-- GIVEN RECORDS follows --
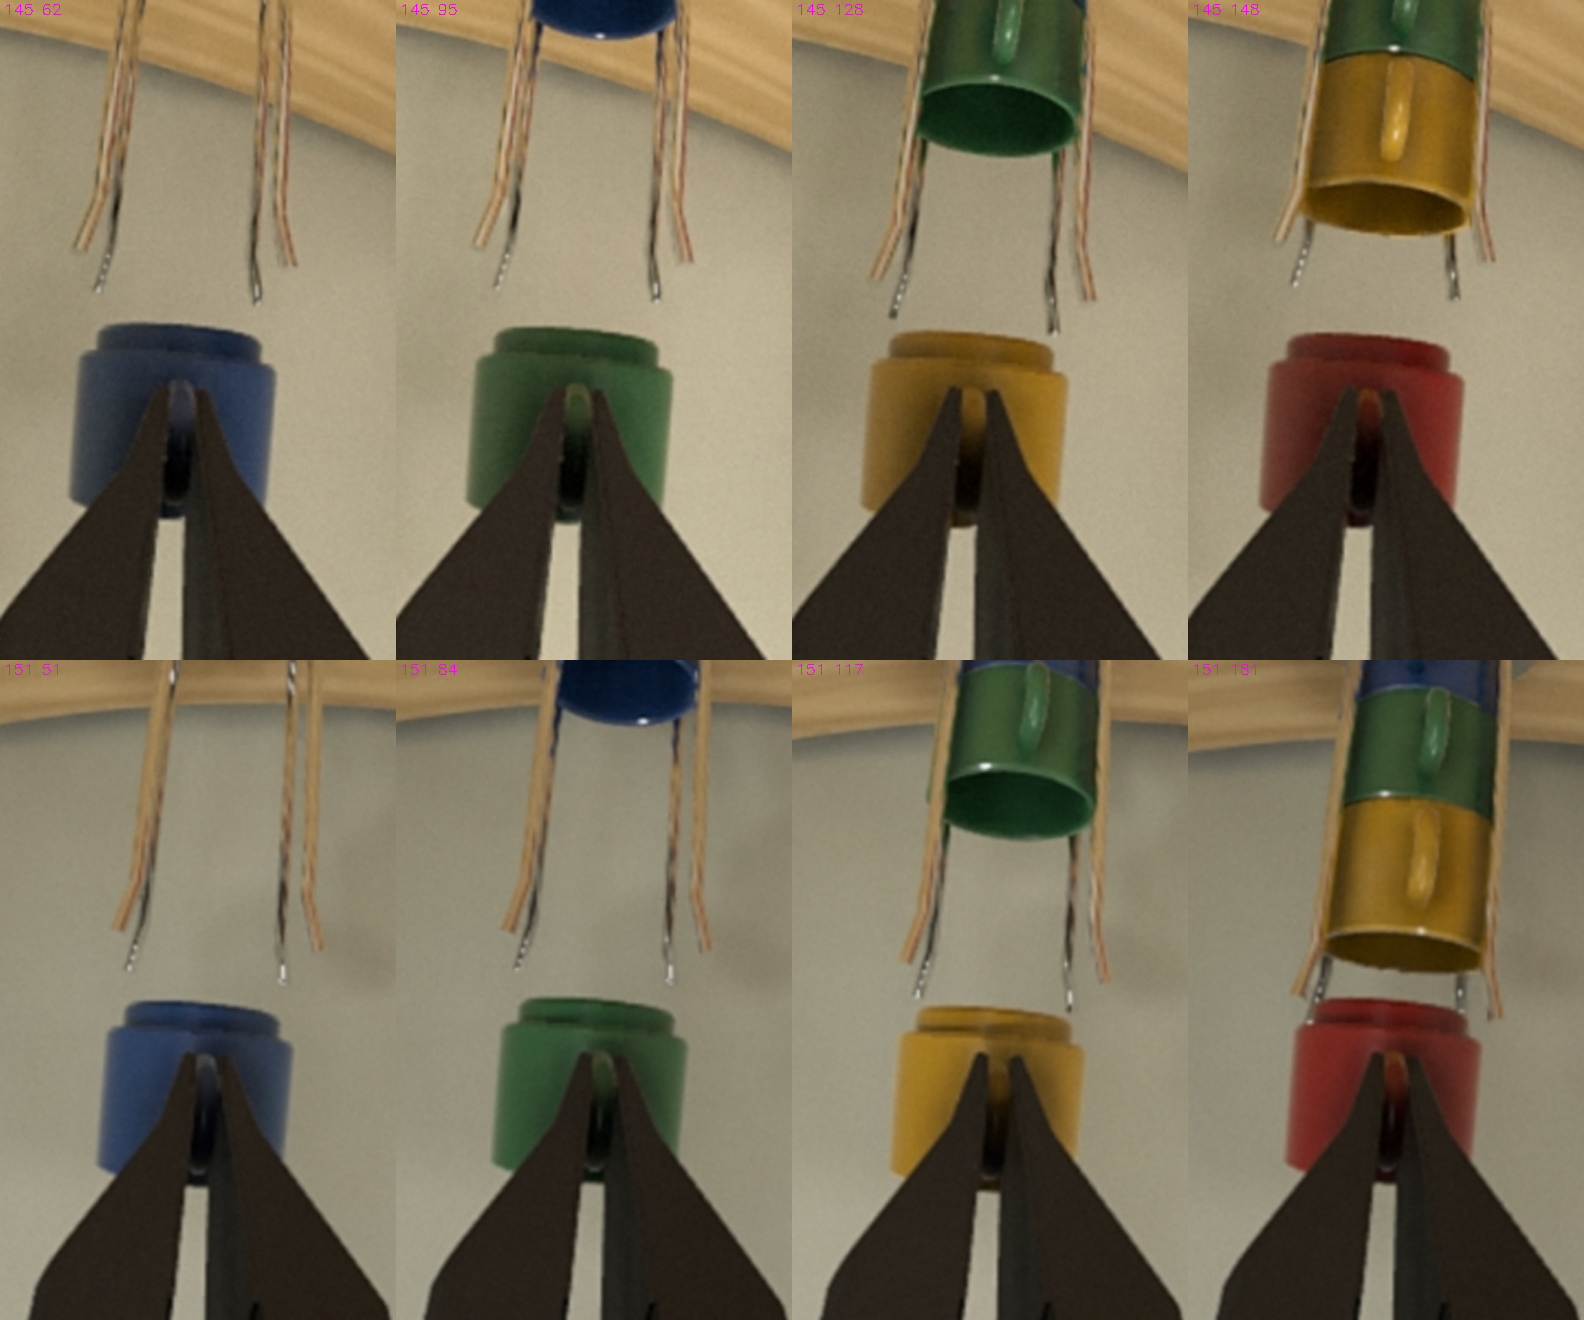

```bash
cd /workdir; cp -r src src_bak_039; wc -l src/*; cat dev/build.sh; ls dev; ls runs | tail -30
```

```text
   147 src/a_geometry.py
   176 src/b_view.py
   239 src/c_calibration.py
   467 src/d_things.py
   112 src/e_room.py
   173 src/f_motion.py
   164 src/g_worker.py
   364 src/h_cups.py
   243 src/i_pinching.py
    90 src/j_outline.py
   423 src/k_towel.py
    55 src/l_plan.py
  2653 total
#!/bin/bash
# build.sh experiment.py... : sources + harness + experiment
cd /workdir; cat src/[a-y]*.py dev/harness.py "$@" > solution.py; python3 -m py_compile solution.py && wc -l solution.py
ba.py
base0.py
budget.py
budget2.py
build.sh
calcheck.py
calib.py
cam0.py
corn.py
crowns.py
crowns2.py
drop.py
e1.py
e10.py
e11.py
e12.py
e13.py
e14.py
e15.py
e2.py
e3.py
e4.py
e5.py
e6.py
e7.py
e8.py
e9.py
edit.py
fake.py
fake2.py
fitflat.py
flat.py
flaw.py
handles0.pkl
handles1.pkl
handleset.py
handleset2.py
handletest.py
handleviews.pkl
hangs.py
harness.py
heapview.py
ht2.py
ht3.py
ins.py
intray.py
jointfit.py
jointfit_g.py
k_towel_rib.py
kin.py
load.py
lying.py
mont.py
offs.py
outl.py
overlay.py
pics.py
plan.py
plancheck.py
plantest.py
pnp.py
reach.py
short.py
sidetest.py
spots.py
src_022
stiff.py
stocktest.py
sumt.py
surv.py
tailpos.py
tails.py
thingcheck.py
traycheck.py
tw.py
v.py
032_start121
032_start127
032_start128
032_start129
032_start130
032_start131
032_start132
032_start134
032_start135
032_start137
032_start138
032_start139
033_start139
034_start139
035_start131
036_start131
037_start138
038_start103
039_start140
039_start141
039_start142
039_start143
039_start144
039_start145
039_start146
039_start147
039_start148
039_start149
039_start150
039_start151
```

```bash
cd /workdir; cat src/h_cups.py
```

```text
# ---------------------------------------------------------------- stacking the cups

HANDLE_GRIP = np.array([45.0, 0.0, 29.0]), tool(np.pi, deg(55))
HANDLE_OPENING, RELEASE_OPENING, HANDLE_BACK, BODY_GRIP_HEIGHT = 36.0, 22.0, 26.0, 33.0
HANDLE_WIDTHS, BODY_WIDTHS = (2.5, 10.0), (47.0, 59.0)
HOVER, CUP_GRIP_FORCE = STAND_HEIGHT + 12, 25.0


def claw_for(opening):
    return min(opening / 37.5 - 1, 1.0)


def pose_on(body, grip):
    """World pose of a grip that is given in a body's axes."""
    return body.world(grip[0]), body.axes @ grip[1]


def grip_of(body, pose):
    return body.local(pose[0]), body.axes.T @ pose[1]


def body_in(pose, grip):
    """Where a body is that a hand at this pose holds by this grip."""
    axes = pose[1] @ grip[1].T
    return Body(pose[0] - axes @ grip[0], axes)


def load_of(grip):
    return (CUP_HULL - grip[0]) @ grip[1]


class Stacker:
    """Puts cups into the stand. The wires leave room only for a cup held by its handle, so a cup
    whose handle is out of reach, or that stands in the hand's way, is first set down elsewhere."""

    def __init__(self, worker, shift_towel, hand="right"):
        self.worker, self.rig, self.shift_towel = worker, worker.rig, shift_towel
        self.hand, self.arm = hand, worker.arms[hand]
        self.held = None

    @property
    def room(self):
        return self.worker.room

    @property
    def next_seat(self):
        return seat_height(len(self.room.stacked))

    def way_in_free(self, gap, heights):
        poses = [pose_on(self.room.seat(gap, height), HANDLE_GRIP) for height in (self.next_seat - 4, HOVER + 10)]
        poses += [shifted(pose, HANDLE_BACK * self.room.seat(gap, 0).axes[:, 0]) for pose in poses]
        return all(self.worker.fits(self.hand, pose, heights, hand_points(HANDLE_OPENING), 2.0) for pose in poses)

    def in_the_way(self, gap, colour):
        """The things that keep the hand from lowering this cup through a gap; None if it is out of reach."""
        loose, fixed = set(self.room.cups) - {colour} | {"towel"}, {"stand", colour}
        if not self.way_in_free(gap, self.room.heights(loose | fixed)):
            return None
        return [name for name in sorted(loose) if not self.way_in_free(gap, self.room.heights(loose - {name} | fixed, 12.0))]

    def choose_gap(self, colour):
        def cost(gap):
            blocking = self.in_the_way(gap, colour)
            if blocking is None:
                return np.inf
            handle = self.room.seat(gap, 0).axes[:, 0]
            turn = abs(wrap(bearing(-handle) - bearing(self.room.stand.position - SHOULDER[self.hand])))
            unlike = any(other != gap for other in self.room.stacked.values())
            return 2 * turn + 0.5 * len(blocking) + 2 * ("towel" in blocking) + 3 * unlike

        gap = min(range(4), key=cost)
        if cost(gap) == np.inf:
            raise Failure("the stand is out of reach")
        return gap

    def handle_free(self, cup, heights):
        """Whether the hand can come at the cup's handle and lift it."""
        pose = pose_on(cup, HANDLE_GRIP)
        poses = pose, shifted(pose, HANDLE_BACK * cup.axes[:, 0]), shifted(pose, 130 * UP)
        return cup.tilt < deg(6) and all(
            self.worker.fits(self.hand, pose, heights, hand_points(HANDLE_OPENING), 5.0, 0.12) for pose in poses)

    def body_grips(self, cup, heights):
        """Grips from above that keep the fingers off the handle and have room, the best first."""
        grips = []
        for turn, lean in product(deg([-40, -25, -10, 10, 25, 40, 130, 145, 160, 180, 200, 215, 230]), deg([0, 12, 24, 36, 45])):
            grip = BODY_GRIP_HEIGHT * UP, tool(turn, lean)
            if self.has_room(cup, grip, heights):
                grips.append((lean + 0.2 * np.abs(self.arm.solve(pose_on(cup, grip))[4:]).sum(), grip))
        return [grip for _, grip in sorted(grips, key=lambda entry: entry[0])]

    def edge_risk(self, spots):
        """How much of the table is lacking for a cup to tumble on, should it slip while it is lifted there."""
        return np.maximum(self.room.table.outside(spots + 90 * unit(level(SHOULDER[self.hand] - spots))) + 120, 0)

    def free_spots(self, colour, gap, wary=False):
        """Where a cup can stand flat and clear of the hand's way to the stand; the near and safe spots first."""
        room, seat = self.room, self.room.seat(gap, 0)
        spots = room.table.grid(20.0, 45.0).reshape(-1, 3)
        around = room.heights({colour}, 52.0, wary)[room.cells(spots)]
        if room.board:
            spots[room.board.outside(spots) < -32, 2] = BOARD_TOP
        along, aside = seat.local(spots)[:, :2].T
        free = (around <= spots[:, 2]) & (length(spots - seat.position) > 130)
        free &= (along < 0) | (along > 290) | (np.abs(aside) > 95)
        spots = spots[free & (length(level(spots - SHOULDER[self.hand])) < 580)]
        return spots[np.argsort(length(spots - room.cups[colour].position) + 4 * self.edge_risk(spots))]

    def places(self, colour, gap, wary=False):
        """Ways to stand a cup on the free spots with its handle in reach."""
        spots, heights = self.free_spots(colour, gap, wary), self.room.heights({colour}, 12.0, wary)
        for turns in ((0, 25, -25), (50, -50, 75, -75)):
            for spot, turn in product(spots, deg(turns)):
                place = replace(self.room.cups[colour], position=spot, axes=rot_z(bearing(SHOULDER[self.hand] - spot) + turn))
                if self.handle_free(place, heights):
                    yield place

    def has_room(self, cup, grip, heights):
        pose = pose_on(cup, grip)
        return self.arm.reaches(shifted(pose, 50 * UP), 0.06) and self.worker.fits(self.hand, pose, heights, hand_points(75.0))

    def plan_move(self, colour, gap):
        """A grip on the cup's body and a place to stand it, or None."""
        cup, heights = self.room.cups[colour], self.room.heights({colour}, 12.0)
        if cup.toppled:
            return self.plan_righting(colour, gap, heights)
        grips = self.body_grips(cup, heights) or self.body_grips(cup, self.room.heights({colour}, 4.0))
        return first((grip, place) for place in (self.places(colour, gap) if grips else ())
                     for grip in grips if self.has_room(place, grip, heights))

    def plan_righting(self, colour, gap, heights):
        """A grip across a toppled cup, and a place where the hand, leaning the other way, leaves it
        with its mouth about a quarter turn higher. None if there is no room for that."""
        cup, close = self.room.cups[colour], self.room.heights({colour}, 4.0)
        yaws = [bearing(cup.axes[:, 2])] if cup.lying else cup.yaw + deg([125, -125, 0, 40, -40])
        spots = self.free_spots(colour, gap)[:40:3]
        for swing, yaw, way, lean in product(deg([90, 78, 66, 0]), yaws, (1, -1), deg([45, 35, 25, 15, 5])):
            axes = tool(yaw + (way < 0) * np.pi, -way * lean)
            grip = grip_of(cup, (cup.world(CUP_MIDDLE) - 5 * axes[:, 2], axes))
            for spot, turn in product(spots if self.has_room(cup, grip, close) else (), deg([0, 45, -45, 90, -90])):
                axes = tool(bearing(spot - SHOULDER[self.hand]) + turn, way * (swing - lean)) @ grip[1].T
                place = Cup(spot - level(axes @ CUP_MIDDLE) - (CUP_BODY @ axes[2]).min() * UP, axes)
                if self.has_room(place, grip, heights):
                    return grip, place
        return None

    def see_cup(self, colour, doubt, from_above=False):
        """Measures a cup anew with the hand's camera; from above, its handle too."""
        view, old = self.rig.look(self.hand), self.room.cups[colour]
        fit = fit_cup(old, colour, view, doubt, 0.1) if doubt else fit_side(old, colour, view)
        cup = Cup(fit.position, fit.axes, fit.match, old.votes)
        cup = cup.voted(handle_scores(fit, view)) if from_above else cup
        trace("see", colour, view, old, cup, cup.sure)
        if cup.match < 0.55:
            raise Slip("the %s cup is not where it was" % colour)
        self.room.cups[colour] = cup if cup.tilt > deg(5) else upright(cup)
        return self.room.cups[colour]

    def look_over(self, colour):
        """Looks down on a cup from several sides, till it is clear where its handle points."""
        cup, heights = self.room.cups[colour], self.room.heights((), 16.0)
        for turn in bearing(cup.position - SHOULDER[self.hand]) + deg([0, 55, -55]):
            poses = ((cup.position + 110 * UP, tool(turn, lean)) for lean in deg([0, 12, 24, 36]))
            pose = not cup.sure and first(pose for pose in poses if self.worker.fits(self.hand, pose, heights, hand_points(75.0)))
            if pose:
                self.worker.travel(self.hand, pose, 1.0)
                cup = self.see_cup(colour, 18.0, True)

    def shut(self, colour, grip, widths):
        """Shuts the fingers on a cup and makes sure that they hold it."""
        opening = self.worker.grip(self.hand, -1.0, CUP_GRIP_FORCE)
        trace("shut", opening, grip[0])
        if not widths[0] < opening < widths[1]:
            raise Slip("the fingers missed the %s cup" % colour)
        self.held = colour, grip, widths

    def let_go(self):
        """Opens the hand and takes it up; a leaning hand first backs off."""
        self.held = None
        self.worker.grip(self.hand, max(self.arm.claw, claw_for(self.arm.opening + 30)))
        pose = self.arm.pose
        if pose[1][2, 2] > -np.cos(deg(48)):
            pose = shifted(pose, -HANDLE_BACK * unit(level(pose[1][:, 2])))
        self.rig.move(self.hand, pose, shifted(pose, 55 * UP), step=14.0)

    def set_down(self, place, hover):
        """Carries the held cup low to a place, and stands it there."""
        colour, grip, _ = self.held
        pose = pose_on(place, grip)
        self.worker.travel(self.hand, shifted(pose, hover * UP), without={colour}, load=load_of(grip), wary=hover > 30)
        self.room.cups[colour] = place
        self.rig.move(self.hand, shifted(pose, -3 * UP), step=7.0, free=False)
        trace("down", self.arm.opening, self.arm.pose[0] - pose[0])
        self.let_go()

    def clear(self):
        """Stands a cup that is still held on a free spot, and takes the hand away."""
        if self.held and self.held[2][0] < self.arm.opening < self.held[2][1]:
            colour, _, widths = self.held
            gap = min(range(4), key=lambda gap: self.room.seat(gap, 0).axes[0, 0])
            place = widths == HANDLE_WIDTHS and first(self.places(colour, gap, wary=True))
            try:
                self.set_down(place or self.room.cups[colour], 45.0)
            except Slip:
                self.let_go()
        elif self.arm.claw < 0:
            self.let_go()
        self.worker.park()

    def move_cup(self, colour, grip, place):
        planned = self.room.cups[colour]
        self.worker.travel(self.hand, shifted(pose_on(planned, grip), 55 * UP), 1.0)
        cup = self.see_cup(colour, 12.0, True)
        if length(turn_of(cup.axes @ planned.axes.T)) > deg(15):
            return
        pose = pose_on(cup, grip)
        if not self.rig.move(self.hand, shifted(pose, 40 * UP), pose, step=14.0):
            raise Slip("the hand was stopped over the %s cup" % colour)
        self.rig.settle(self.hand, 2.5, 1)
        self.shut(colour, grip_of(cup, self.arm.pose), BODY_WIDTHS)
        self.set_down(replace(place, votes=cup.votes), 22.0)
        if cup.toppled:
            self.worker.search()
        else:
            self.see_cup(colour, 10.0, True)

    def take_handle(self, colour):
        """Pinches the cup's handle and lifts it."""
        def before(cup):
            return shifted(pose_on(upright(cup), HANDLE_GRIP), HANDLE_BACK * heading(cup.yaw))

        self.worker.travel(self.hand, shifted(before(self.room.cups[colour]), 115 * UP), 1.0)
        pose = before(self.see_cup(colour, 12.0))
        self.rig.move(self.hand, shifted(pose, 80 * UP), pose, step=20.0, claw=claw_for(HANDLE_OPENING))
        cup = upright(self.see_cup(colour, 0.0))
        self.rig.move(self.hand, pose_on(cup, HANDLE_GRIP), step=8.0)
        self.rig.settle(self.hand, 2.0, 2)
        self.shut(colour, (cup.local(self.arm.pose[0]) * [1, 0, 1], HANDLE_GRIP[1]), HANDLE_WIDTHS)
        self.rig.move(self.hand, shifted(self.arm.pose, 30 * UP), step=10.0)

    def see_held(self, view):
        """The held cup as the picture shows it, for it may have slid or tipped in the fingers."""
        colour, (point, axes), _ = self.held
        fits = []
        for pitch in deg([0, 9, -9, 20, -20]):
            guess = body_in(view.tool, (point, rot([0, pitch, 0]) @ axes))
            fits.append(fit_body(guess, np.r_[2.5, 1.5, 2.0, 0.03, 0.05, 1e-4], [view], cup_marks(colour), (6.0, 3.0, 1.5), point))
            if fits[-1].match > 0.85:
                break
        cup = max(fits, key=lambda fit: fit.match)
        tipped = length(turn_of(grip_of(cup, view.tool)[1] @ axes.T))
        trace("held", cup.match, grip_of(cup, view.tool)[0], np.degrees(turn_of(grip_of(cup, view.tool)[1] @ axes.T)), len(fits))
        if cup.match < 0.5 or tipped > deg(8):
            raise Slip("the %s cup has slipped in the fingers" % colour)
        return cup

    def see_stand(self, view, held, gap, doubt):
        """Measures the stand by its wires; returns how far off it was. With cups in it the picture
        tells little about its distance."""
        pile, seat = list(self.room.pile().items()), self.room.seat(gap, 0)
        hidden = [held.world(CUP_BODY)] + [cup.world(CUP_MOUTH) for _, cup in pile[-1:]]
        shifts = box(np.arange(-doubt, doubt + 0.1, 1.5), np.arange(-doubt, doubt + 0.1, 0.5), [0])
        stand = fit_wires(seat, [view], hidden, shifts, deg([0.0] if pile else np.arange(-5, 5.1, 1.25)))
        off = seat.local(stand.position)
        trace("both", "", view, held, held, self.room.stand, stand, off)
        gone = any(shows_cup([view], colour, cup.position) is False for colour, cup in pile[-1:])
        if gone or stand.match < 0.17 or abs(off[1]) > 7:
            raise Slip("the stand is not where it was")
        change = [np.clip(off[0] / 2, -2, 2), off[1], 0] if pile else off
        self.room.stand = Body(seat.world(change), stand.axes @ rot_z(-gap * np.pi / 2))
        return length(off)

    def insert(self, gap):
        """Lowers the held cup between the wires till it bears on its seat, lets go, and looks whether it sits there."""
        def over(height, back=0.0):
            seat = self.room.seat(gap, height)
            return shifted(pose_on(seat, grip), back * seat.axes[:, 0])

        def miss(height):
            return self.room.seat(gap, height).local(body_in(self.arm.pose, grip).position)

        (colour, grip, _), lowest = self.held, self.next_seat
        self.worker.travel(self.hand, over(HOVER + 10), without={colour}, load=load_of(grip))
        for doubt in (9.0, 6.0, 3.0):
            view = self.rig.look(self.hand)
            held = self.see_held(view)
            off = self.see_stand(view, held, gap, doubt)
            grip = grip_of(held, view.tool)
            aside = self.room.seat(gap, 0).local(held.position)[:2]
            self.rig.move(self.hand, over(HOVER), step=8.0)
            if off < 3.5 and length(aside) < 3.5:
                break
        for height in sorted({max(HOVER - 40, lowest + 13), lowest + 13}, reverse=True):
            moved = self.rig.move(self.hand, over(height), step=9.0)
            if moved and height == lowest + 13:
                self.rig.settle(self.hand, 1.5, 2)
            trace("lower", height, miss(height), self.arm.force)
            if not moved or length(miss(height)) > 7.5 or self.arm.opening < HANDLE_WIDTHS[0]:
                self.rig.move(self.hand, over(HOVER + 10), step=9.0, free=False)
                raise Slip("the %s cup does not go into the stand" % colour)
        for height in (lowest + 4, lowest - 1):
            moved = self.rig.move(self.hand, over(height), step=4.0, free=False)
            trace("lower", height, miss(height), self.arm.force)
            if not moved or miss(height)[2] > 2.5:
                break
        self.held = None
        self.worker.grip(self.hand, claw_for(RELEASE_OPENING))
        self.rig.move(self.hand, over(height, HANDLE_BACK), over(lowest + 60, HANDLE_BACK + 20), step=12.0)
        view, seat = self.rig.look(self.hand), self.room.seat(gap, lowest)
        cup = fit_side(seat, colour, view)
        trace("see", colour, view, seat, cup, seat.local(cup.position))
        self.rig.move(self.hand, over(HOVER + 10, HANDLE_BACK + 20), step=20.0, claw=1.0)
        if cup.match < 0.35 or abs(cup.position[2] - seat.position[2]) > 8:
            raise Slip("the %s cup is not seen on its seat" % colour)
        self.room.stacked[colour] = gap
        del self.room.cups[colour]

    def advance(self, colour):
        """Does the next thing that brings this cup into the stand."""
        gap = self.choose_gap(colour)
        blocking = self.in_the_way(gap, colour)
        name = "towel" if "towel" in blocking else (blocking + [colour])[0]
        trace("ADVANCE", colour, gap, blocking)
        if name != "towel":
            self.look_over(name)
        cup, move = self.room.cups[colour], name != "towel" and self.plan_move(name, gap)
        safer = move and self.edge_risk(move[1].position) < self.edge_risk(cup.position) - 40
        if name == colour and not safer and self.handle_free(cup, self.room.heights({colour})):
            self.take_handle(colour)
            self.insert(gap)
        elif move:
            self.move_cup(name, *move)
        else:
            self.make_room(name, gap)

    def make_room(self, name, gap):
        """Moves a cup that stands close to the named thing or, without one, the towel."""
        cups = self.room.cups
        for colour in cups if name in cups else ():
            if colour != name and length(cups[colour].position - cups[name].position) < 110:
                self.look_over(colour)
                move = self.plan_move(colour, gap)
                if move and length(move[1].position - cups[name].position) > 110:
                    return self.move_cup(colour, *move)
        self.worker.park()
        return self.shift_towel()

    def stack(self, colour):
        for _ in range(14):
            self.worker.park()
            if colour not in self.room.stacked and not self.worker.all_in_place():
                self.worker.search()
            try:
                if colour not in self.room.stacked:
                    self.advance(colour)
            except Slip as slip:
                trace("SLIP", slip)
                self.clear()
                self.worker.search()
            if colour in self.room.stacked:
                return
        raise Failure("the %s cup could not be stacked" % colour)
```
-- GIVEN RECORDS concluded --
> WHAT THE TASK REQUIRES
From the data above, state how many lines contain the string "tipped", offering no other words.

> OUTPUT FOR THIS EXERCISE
3